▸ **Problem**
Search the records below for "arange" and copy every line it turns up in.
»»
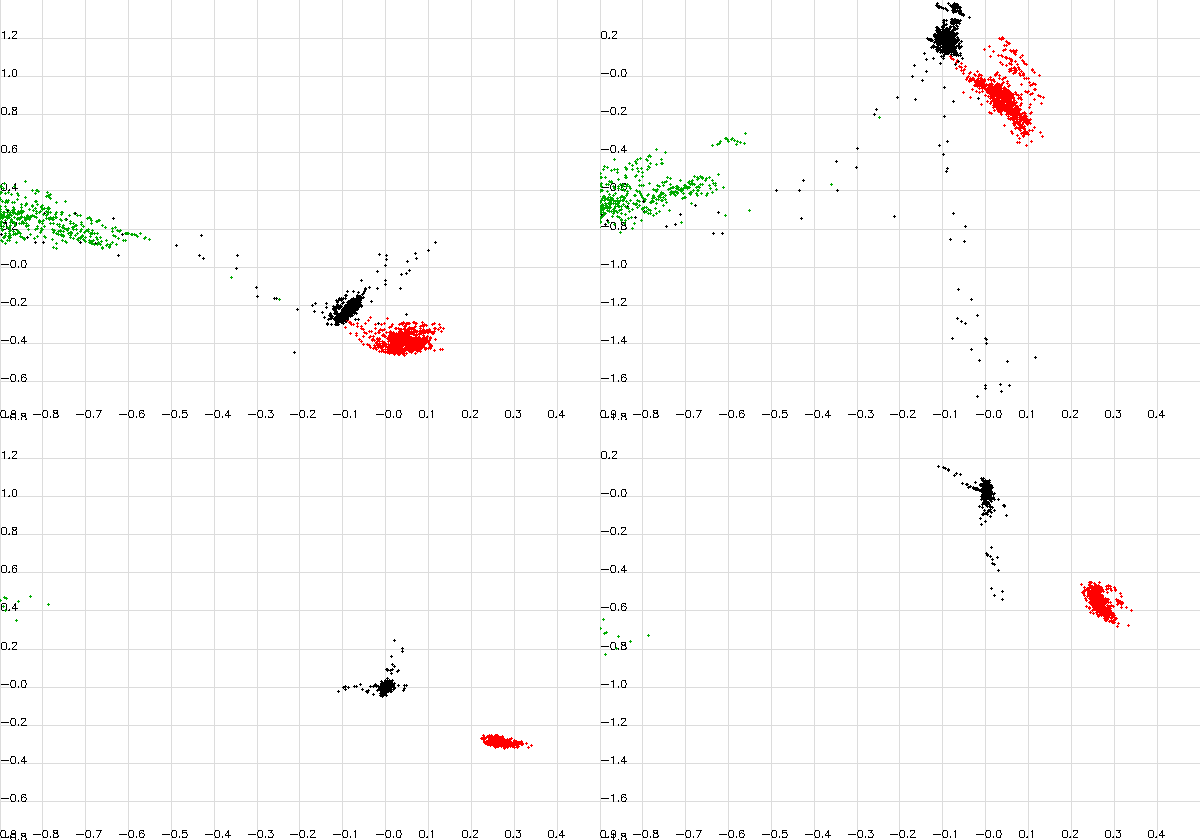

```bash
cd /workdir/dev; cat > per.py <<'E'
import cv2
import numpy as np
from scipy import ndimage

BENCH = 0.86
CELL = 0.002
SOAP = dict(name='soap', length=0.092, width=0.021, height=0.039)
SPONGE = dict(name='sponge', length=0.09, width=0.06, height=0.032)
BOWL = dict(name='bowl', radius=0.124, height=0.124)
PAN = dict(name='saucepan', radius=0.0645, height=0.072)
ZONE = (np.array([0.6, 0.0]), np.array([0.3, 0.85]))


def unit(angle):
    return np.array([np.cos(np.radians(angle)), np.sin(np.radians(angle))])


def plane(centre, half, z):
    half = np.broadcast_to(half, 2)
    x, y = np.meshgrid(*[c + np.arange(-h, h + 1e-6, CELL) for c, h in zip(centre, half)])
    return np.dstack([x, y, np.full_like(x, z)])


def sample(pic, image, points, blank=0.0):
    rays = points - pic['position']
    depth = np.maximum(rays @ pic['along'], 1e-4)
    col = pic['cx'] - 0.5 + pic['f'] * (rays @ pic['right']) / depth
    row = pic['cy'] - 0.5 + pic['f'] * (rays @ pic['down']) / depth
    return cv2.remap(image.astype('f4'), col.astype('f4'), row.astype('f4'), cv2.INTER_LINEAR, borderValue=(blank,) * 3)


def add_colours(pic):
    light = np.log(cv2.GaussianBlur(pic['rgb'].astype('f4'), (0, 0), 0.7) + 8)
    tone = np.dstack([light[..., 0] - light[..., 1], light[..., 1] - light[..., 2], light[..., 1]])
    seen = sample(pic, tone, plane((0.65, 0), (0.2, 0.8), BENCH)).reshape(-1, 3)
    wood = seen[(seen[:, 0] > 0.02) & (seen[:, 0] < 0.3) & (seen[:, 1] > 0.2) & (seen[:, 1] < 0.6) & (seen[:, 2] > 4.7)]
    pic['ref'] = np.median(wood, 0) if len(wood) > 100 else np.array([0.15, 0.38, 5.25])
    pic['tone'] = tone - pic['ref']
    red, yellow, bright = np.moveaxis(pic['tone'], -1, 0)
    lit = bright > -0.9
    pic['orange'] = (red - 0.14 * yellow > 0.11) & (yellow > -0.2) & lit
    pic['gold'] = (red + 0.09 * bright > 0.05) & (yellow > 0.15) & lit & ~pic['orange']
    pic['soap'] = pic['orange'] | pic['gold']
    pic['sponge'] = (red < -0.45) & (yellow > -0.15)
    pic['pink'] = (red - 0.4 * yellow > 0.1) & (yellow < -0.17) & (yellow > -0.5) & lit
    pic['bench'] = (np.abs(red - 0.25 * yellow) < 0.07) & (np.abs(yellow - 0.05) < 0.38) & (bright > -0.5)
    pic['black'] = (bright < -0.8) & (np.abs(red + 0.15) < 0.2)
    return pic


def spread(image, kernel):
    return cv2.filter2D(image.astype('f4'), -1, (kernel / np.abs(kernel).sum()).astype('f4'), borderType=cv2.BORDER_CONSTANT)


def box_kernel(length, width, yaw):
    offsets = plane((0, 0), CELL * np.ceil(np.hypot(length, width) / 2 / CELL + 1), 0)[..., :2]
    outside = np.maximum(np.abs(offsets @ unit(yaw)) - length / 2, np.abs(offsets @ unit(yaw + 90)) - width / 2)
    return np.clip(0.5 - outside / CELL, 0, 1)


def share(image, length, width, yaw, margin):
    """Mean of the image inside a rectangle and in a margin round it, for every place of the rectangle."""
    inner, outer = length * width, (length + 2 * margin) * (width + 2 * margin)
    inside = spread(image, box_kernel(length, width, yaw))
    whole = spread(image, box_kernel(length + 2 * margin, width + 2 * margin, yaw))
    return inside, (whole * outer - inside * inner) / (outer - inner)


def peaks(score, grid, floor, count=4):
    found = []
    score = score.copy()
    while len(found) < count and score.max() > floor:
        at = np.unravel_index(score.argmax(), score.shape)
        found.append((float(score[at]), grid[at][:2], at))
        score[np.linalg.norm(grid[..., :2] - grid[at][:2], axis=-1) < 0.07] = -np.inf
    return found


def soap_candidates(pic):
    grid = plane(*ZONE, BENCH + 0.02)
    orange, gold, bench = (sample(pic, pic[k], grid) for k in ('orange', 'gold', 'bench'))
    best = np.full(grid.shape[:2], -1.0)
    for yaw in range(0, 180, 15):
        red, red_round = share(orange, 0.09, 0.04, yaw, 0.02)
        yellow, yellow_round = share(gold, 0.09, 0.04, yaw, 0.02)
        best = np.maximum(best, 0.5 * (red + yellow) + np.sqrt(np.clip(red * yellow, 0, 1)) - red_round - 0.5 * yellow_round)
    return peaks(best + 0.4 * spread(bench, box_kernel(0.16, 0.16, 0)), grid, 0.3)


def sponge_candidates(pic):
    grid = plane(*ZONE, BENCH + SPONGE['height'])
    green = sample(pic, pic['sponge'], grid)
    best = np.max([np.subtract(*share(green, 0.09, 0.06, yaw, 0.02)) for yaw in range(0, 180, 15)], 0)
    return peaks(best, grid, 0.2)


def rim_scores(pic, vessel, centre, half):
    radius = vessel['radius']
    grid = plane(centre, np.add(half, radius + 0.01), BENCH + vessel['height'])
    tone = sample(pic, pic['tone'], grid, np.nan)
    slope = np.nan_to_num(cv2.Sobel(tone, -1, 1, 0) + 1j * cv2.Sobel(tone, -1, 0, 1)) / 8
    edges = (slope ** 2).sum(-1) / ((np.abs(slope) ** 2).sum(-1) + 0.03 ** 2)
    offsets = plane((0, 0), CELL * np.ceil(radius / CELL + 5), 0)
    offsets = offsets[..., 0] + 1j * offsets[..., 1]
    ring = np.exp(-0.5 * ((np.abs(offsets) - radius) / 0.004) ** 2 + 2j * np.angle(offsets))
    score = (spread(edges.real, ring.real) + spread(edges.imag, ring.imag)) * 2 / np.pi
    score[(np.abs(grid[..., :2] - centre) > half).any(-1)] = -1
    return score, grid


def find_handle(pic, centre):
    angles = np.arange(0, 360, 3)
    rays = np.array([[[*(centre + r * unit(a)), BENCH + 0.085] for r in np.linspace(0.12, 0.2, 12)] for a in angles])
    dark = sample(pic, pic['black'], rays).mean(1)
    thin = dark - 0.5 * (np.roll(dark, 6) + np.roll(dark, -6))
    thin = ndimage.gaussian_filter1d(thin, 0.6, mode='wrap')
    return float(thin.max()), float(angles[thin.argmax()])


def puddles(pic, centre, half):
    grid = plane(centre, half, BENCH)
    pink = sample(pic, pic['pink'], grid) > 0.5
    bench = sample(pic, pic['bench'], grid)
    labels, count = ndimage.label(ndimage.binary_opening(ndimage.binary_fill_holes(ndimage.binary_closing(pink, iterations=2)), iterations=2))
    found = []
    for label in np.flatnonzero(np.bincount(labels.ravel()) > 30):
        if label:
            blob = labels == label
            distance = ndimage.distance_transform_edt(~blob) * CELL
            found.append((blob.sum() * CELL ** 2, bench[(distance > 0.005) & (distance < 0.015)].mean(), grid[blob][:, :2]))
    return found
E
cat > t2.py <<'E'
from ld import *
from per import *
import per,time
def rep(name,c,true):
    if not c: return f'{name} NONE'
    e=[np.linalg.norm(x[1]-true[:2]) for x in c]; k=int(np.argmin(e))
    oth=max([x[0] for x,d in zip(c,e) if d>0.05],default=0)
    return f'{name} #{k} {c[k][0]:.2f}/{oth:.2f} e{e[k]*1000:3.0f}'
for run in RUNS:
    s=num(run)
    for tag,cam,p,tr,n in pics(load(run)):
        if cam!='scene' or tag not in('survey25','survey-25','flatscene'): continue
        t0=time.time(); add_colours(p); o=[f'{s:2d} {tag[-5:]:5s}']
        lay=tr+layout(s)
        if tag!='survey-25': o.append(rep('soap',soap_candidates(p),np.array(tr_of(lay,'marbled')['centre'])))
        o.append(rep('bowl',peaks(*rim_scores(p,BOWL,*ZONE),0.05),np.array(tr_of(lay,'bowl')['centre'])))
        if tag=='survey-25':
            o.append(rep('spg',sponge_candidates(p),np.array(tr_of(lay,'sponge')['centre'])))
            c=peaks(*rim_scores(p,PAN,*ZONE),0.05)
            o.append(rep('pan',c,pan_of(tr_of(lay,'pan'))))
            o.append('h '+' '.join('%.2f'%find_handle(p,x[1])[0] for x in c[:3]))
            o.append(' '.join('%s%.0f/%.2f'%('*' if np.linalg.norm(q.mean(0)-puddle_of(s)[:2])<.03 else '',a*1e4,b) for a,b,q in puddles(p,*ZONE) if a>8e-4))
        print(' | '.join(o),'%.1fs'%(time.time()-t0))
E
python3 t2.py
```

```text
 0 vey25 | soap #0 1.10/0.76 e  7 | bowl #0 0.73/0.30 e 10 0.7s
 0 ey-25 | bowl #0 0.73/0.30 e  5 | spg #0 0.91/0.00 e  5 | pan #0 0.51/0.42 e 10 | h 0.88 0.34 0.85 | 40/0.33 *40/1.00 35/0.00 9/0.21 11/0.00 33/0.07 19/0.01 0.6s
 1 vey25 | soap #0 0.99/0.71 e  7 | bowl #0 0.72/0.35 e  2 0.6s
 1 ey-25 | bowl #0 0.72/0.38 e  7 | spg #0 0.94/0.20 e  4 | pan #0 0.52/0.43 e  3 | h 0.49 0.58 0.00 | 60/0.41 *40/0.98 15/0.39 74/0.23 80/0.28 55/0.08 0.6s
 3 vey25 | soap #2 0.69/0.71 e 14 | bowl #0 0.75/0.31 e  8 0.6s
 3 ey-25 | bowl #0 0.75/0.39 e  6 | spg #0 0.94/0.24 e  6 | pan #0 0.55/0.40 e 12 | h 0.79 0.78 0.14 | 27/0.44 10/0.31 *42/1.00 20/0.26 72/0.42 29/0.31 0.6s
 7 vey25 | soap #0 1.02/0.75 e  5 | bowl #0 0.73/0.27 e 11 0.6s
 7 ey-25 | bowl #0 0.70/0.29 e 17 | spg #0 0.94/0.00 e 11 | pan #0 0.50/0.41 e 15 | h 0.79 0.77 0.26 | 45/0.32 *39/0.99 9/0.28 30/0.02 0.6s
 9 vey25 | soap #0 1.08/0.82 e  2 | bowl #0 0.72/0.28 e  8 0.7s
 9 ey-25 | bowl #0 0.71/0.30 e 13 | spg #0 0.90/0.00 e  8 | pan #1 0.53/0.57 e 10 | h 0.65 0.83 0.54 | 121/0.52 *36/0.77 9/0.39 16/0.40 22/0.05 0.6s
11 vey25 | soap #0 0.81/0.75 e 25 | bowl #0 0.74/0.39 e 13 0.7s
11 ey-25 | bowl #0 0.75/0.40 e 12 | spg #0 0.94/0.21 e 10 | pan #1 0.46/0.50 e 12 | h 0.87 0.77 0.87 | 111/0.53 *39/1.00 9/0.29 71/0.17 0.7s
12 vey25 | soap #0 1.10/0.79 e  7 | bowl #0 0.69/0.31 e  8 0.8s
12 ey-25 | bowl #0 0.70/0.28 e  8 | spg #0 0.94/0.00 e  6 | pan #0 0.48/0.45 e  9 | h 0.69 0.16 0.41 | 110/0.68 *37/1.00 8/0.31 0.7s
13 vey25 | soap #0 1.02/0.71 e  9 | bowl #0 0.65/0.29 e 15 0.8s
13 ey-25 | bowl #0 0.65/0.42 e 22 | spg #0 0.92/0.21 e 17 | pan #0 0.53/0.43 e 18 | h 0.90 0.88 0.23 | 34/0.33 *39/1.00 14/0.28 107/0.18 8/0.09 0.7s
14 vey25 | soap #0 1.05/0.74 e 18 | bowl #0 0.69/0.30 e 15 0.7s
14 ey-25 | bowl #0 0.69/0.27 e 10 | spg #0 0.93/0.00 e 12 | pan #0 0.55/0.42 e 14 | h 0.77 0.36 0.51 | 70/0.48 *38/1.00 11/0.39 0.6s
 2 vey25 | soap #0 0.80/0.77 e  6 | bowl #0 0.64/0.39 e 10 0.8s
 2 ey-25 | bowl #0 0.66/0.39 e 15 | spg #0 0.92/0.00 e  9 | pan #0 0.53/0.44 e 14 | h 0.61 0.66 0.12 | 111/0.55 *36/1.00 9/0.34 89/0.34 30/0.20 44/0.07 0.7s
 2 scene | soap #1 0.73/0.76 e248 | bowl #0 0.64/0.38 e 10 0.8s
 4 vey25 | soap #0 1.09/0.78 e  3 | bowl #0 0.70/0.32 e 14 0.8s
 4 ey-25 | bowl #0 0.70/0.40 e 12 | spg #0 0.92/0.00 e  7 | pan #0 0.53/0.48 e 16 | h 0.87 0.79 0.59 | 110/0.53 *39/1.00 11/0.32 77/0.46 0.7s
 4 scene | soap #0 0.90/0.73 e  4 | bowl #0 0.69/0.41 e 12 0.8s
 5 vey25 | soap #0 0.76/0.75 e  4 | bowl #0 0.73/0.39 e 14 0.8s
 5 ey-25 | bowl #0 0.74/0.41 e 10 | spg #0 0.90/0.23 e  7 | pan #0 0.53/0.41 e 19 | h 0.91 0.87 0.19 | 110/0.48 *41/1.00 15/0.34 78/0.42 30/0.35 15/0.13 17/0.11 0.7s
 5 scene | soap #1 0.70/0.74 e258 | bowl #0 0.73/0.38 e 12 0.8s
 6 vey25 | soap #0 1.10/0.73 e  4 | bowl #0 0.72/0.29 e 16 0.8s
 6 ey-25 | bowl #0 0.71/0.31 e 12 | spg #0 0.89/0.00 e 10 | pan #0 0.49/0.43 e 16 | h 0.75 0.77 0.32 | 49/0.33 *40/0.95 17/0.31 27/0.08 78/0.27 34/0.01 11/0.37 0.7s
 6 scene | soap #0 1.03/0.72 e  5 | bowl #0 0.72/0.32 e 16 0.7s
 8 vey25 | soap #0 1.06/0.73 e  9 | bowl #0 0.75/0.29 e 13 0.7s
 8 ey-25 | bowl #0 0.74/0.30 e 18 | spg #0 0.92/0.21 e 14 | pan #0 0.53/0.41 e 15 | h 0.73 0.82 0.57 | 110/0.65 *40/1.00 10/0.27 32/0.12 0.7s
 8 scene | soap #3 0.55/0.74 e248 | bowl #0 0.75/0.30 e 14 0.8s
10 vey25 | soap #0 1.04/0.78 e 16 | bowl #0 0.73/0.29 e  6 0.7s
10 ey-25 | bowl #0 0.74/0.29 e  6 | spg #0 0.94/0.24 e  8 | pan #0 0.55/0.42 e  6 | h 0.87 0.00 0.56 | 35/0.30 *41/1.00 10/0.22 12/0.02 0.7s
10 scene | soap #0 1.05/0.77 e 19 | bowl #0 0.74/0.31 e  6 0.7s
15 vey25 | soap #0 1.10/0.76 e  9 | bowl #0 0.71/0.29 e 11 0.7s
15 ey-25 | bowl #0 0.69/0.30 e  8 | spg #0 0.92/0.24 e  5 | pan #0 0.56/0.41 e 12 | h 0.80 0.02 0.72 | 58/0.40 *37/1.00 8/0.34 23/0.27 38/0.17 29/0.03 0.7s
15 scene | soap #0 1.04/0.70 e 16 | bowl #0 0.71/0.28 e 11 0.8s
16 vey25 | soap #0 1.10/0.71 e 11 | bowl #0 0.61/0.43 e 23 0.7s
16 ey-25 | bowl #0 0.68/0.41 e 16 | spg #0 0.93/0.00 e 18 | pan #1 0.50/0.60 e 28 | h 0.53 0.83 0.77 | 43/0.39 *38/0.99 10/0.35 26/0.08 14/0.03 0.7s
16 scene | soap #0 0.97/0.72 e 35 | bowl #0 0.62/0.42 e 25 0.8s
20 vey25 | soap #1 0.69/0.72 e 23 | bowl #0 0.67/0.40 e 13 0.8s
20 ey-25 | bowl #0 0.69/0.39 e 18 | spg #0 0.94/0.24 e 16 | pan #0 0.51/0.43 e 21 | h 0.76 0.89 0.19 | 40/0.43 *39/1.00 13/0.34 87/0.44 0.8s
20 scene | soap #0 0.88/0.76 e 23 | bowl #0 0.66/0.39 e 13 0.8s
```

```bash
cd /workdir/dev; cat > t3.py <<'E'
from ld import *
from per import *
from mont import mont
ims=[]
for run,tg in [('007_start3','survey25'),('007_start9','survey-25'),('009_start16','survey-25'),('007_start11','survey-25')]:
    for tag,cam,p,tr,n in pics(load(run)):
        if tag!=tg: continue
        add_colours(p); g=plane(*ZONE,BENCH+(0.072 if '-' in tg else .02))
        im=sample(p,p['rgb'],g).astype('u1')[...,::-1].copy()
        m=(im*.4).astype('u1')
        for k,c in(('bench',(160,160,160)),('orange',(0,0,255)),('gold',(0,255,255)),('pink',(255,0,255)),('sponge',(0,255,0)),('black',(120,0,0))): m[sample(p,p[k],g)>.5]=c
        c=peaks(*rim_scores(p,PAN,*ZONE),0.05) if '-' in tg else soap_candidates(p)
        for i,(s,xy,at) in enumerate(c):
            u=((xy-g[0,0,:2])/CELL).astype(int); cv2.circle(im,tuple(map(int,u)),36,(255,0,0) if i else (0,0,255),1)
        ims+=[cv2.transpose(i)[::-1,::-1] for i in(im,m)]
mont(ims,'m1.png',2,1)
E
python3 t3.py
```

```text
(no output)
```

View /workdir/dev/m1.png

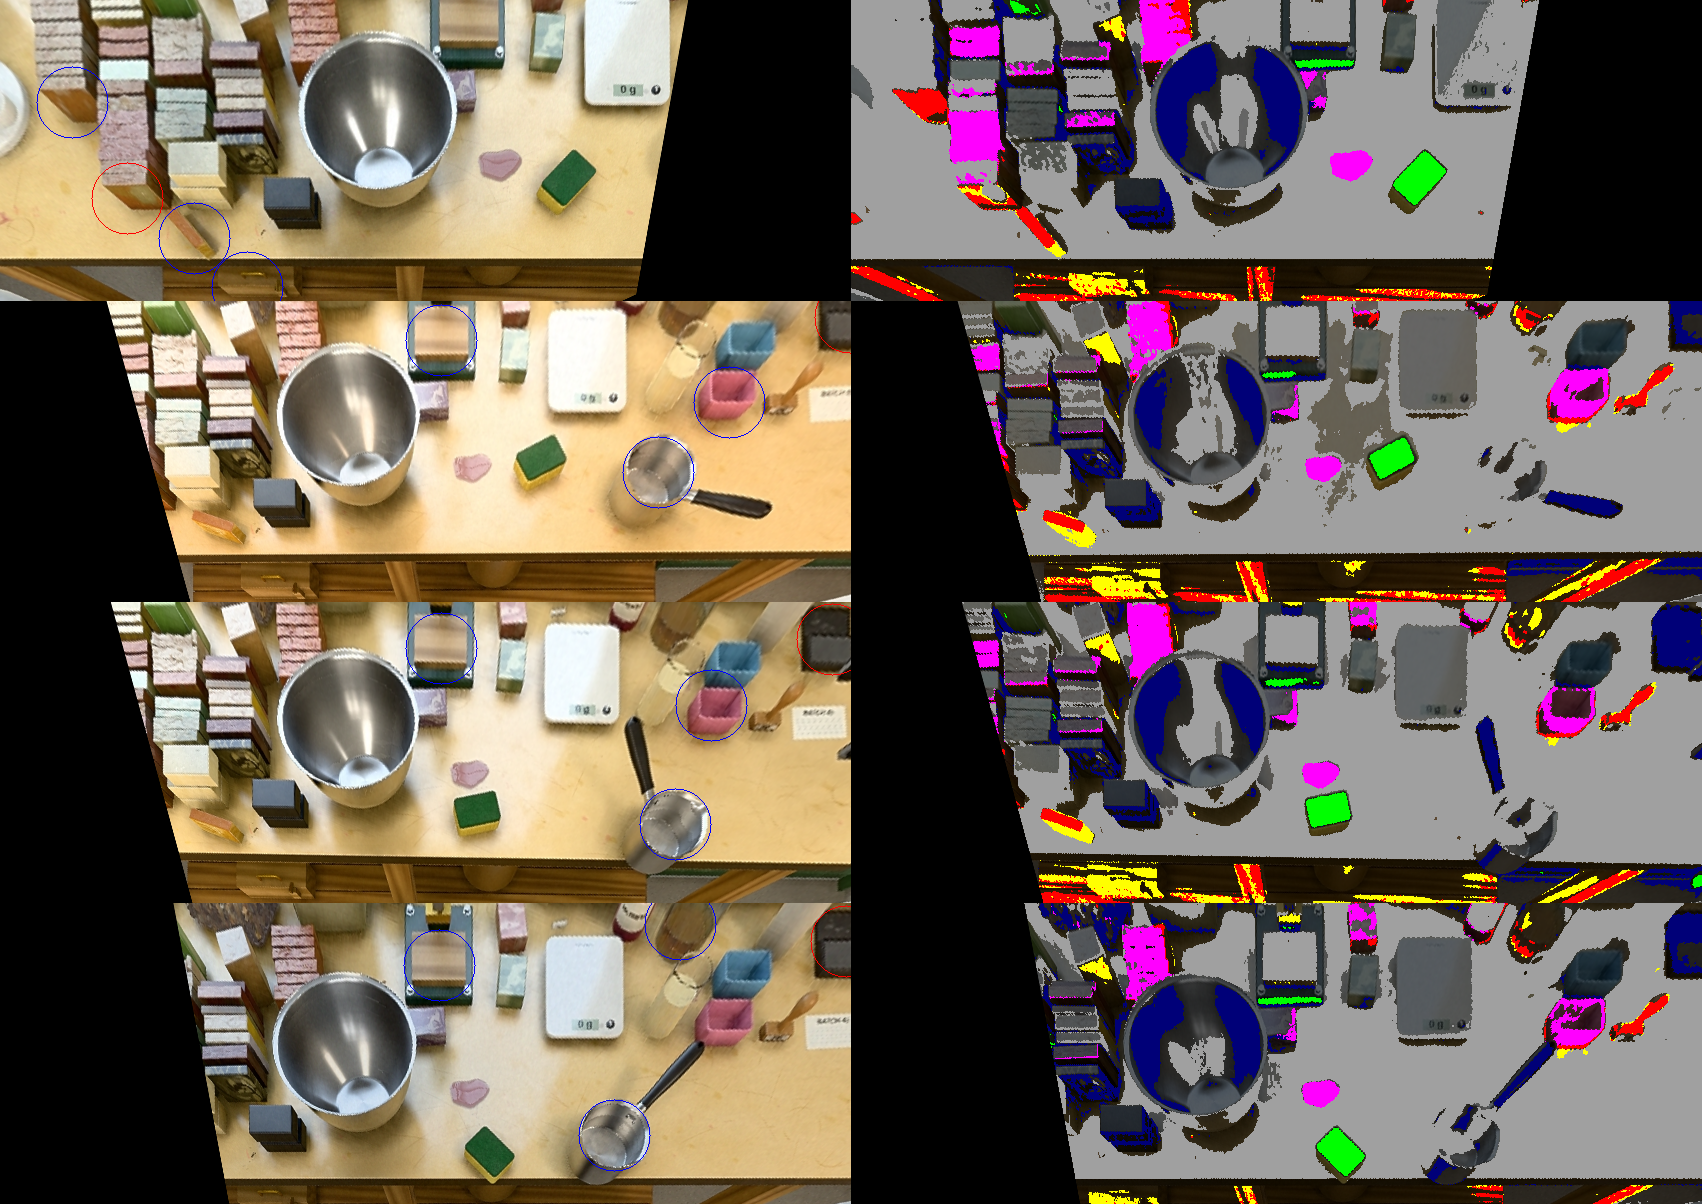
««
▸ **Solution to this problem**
    x, y = np.meshgrid(*[c + np.arange(-h, h + 1e-6, CELL) for c, h in zip(centre, half)])
    angles = np.arange(0, 360, 3)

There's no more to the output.